RM. It is very difficult to comment on it until the Obama healthcare legislation gets carried out in 2014. The economy has forced our customers and our suppliers to look across their entire organization for efficiencies. That is where we come in. Our value is helping our customers and suppliers to be as efficient as they can be with their supply chain. It goes back to our Bill of Rights. If you look across those things, we have proven that we bring great value, drive efficiencies, and drive cost out for our customers and our suppliers. That has created many opportunities for us.

 

EL. What about growth?

 

RM. Our growth rate has been on target for the past couple of years. There are some acquisitions tied to this. I can only give you a historical viewpoint of it. We have been where we thought we would be for the past two years. This is from a revenue standpoint too.

 

EL. What new technologies are you looking at?

 

RM. Now that we our enterprise systems operate in a Microsoft environment, we will continue to extend our technology to our customers and suppliers via the Web. We are focusing on better user interfaces for all of our users and a better experience using our enterprise systems. We are focusing on business intelligence and effectively presenting our information in support of decision making, for our company, our customers, and our partners.
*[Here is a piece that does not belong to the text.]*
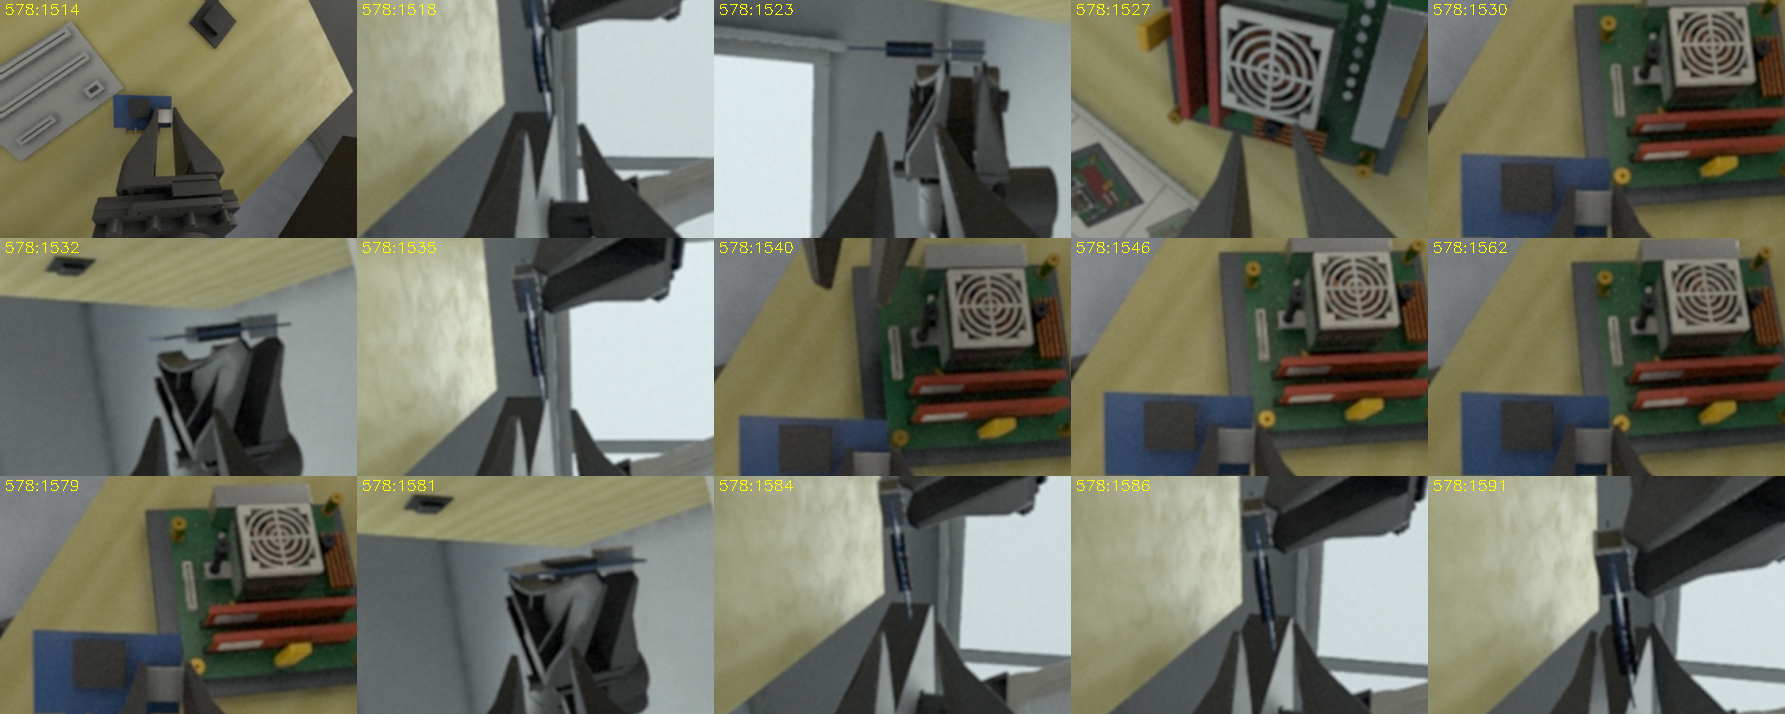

We have had great success replacing our warehouse interfaces with voice recognition technology. We expect to do more of that.

 

EL. How do you work with the CFO and CIO to prioritize technology investments?

 

RM. Again, it comes back to the capital investment review process. Our CFO has laid out some easy-to-use tools for us to present internal rate of return and to show how we are going to monitor the achievements of each project. Our CFO is involved in helping us to put this stuff together, as well as holding us to some tight requirements of approving these capital investments. We meet regularly with the capital investment review committee to demonstrate how we doing against those measurements.